This is the inaugural article of my “Web Development Tools” series I plan on continuing for at least a few more posts, sharing some of the essential tools I use for web development every day. When I have the chance to work with new people, we always exchange useful information about the tools and libraries we use. This series is an attempt to organize this information.

Today’s pick: Mailtrap

Once upon a time, I was working on a 2.0 for a client. Major overhaul. The database schema was completely different. So, I wrote a data migration script. Runs fine locally. Then, it became time to import test data to the staging environment.

I had completely forgotten that when creating a new user, a “Welcome to our service, please confirm your account!” e-mail was sent out.

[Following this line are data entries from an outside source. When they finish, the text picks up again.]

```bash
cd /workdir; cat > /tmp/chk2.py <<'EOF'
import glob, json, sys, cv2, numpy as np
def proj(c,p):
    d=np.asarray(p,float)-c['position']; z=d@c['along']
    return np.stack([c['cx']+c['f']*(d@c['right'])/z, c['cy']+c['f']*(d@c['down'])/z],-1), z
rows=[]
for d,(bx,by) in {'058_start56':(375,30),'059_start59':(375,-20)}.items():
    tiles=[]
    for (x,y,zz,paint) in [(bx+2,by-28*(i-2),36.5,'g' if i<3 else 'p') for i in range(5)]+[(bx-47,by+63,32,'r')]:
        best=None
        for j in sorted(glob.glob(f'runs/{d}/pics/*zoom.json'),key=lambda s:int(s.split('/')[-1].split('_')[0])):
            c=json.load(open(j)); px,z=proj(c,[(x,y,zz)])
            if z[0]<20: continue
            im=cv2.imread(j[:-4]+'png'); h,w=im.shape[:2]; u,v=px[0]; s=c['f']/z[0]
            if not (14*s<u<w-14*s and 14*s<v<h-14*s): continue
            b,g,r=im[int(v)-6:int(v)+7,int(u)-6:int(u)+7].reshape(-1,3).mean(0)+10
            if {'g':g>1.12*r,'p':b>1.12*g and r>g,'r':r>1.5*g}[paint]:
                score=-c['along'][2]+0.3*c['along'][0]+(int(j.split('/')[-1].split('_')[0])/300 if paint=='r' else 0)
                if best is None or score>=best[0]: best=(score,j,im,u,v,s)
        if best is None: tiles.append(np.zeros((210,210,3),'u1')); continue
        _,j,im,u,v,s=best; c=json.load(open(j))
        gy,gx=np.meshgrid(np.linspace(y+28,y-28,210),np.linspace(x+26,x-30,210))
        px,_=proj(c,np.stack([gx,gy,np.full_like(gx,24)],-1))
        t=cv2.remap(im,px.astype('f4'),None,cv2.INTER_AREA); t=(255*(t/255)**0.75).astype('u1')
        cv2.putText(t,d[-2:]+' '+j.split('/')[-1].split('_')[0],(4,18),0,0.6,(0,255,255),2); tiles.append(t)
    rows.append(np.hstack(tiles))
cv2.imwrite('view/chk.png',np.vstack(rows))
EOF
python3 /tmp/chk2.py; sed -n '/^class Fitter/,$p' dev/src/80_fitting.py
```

You can imagine what happened next. Thousands of e-mails were being sent while the migration script was running, sending “Welcome!” e-mails to unsuspecting customers — with a link to the staging environment.

This continues to be one of the most embarrassing moments of my career to date. Following this event, I sought out to find something that would make sure this never happened again. I found Mailtrap.

Mailtrap is an SMTP server — an SMTP server that doesn’t forward messages to users. Instead, they’re saved to the Mailtrap mailbox, accessible via a nice web GUI.

Incoming Mailbox
Incoming Mailbox

From there, Mailtrap gives you some nice tools — inspecting the text content if you have a multipart e-mail, viewing HTML source, seeing the raw e-mail.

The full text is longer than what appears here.